- Developers: Pixel, Hot-B
- Publishers: JP: Hot-B; GER: Takara;
- Director: Yoshinori Satake
- Producer: Yoshihiro Tonomura
- Designer: Yoshiki Miyagi
- Programmers: Hideki Kuwamura Jun Saitō Junichi Osajima
- Artists: Nekomata. K O. Yasuhisa
- Composer: Masaharu Iwata
- Platform: Nintendo Entertainment System
- Release: JP: April 26, 1991; GER: 1992;
- Genre: Scrolling shooter
- Mode: Single-player

= Over Horizon =

1991 video game

 is a 1991 horizontally scrolling shooter co-developed by Pixel and Hot-B, published in Japan by Hot-B and in Germany by Takara for the Nintendo Entertainment System. Controlling the space fighter craft Michael, the player must destroy numerous enemies to stop the Gamma organization from using the alien creature Kassandra to take over the Alpharos star system.

Over Horizon was conceived as a "create your own shoot 'em up" game during a proposal with Pixel to re-use their engine from Dungeon Kid before being reworked into a standard shooter and Hot-B took over development of the project, with Steel Empire co-director Yoshinori Satake at the helm overseeing the process.

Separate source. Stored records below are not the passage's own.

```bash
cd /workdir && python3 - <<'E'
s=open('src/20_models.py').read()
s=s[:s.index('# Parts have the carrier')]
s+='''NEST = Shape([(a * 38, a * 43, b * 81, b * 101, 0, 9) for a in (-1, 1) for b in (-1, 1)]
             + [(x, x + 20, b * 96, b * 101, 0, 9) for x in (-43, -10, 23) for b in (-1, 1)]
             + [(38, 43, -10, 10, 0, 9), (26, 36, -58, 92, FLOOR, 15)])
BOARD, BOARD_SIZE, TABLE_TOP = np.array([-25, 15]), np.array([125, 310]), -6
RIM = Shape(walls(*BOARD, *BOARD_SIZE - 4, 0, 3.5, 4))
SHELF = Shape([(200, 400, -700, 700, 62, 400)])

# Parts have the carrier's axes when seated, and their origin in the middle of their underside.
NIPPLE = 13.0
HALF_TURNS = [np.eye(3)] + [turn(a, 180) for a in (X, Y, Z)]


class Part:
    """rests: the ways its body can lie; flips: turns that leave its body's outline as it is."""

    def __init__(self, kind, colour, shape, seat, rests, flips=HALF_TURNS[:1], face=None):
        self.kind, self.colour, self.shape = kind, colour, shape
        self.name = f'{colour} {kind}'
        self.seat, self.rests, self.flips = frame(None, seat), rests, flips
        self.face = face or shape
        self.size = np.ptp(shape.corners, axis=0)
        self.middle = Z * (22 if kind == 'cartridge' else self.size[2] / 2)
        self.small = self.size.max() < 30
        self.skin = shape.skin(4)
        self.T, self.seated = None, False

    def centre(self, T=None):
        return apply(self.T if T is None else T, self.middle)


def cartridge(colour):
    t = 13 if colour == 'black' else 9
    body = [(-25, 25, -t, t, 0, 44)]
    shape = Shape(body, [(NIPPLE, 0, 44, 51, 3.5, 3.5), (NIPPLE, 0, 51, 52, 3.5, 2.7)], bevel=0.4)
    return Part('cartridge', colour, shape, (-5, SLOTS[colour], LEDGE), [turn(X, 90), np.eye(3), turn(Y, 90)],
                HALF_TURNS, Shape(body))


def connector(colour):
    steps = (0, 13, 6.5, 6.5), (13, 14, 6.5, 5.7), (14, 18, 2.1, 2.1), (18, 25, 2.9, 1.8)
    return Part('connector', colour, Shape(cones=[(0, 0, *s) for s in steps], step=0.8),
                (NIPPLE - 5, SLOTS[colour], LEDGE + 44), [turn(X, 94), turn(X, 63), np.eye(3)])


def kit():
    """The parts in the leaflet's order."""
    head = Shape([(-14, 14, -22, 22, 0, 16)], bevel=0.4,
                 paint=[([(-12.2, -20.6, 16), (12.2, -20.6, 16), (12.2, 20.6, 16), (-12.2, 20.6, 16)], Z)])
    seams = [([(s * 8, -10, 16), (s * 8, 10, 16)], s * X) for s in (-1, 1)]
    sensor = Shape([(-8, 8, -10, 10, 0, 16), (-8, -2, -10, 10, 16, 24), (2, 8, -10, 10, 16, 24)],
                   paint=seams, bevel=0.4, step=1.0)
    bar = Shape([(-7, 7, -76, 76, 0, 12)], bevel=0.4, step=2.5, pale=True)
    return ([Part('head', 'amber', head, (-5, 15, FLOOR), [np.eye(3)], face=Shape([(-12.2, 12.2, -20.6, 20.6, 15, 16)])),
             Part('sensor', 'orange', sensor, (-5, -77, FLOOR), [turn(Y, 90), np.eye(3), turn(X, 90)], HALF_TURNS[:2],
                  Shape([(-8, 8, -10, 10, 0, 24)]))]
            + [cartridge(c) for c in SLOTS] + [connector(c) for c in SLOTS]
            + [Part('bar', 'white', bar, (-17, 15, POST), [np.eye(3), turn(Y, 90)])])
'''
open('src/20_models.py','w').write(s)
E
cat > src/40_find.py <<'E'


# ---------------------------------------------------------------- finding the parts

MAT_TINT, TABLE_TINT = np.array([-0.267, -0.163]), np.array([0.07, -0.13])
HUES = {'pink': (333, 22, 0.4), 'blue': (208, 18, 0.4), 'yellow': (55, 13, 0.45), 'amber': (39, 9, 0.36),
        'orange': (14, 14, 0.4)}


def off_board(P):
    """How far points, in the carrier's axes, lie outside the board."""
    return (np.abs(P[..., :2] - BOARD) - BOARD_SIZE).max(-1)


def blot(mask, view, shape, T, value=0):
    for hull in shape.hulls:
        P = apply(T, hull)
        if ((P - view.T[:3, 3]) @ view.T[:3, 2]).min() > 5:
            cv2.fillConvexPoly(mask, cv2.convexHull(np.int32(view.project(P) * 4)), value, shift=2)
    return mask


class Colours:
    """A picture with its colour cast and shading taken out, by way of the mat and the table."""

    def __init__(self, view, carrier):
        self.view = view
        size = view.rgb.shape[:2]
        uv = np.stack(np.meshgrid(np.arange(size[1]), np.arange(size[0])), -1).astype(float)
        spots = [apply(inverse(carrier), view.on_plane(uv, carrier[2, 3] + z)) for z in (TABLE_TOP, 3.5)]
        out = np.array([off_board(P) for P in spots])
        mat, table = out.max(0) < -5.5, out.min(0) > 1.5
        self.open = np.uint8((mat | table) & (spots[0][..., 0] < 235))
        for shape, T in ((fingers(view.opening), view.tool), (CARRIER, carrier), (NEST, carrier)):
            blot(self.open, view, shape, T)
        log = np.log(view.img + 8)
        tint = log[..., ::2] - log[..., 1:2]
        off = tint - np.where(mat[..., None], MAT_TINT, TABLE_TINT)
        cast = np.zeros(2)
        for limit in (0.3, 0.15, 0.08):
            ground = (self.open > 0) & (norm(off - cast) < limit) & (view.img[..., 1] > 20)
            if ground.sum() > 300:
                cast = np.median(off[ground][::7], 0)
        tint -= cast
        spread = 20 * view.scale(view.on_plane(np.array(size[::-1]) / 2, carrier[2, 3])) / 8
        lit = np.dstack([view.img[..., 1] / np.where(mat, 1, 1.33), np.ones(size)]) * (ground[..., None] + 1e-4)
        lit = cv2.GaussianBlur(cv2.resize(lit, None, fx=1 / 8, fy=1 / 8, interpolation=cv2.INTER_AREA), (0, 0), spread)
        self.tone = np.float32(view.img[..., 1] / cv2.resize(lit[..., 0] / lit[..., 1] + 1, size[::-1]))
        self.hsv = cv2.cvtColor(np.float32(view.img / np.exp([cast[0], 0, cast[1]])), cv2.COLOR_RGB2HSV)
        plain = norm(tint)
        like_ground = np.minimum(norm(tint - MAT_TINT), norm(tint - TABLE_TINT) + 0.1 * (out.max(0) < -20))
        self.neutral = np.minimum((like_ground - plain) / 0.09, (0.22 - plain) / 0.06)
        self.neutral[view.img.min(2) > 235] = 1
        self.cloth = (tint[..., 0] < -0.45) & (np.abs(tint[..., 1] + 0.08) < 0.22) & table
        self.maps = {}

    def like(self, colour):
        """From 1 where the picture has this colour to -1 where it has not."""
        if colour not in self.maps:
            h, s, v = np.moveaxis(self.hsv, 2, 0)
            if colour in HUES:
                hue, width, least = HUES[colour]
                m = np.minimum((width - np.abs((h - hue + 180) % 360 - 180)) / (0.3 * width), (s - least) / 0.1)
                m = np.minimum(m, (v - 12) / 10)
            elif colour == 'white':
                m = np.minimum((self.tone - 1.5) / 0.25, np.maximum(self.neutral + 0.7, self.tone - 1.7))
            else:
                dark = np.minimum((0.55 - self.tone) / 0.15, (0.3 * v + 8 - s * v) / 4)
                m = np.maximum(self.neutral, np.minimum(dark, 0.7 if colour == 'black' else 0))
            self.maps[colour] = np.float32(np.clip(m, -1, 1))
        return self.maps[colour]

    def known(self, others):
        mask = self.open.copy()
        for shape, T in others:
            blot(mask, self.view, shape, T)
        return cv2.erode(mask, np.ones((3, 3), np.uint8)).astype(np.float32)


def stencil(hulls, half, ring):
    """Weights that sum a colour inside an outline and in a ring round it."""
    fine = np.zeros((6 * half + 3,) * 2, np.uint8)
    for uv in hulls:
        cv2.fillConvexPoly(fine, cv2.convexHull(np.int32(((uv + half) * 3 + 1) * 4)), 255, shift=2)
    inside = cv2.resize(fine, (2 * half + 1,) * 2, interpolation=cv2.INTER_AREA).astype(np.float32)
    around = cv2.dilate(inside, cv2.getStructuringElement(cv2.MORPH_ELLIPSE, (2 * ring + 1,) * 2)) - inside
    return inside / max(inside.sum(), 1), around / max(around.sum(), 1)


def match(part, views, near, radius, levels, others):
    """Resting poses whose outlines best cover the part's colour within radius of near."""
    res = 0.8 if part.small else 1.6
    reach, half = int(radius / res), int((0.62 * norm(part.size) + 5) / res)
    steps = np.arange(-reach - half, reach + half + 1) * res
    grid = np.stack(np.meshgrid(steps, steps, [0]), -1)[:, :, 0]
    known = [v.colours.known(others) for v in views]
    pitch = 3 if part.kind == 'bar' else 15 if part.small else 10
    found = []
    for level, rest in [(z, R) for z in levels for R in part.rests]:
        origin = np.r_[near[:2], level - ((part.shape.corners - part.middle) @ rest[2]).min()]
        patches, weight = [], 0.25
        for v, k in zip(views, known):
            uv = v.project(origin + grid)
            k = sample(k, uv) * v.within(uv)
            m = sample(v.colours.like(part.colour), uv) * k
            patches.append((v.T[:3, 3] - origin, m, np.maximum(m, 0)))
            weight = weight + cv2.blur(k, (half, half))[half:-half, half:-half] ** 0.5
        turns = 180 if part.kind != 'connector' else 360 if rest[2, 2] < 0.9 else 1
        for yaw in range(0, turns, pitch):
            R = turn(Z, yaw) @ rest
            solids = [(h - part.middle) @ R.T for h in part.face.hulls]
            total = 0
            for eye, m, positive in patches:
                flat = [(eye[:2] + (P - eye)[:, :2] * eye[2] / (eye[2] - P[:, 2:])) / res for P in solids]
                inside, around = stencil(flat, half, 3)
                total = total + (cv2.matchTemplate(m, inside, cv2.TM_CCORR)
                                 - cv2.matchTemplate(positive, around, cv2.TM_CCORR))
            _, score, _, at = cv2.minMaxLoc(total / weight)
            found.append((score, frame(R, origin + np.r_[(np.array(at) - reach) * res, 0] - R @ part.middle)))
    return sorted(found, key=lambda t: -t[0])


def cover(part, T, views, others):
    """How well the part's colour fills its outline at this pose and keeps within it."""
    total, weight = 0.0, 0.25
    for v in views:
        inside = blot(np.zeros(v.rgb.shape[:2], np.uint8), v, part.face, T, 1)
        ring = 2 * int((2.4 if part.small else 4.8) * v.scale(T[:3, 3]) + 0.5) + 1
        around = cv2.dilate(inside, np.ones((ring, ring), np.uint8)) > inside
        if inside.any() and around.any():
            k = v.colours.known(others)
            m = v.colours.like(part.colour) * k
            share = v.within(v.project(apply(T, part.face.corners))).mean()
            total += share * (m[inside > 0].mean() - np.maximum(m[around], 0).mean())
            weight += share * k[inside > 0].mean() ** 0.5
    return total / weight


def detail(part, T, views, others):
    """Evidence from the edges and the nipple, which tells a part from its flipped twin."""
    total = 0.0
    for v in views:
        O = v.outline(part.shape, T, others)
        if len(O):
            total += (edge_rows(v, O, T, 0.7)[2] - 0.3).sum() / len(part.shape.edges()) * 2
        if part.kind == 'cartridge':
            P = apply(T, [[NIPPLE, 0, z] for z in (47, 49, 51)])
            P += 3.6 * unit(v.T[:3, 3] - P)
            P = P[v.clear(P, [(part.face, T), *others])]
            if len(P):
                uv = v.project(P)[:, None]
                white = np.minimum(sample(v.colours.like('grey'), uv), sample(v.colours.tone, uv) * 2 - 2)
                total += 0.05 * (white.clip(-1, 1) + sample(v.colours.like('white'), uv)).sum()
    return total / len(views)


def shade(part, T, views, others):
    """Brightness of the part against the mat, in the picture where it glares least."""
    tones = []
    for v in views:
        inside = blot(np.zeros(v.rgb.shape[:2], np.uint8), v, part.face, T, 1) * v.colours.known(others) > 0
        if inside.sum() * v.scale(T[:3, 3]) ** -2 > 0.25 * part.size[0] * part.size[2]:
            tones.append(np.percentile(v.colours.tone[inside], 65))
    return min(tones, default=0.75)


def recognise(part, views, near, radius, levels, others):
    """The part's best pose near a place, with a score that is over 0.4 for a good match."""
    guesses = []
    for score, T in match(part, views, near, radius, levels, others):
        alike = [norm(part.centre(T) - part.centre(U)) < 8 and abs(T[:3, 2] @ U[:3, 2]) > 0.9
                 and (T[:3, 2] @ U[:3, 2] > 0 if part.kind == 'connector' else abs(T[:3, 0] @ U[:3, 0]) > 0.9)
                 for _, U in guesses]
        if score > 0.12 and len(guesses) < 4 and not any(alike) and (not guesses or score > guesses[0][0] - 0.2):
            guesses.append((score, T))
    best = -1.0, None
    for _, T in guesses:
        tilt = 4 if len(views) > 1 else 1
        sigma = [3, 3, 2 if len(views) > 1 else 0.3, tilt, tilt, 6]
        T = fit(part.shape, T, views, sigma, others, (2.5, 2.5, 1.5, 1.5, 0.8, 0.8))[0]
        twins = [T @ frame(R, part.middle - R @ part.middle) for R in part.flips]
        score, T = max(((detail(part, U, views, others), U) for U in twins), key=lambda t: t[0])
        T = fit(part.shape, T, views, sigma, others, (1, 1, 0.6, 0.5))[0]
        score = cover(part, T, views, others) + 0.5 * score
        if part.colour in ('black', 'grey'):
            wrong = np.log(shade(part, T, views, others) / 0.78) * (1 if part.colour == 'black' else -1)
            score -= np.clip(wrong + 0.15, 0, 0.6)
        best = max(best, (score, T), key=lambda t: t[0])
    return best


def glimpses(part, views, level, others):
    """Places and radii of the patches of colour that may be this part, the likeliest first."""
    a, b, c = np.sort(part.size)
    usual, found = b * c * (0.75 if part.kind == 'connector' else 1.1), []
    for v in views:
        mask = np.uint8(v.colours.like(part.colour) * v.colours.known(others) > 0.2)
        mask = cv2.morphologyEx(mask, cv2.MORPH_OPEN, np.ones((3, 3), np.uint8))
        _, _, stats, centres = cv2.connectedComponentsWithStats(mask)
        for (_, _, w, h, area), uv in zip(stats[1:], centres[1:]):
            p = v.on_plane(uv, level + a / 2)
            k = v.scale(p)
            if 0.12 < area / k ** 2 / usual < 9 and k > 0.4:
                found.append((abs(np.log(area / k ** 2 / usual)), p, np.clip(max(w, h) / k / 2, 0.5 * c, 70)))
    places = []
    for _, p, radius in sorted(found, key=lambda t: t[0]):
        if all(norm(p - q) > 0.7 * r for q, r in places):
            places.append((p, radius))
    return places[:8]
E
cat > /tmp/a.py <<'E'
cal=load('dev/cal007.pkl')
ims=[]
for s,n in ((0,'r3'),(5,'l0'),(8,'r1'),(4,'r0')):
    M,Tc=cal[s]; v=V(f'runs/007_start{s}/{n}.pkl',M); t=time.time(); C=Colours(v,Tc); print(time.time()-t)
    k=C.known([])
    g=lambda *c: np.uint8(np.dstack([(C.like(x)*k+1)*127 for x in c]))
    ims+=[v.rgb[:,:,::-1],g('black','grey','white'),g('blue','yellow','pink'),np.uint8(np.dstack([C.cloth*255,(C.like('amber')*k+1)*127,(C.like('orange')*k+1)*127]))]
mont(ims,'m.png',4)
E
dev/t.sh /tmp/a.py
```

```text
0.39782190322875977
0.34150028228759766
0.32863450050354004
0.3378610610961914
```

The title received positive reception from reviewers; criticism was geared towards its short length and low difficulty, with some regarding it as a clone of Gradius and R-Type but praise was given to the atmospheric and colorful visual presentation, use of environmental stage gimmicks, ability to customize the ship, sound design and gameplay.

== Gameplay ==

Gameplay screenshot.

Over Horizon is a horizontal-scrolling shooter game similar to Gradius and R-Type, where players control a space fighter craft through six stages, each with their own environmental gimmick and boss that must be defeated to progress further and face Kassandra, a dangerous alien creature that the anti-Federation organization Gamma is using as a superweapon to take rule of Alpharos for themselves. The main ship is capable of shooting forward or backward by pressing the A or B buttons, while some enemies carry items to increase its firepower, such as weapons and satellite pods. There are three weapons and each one is powered-up by collecting their respective letter three times. The pods fire their own projectiles and block incoming enemy fire, while their positions can be changed by holding A and B.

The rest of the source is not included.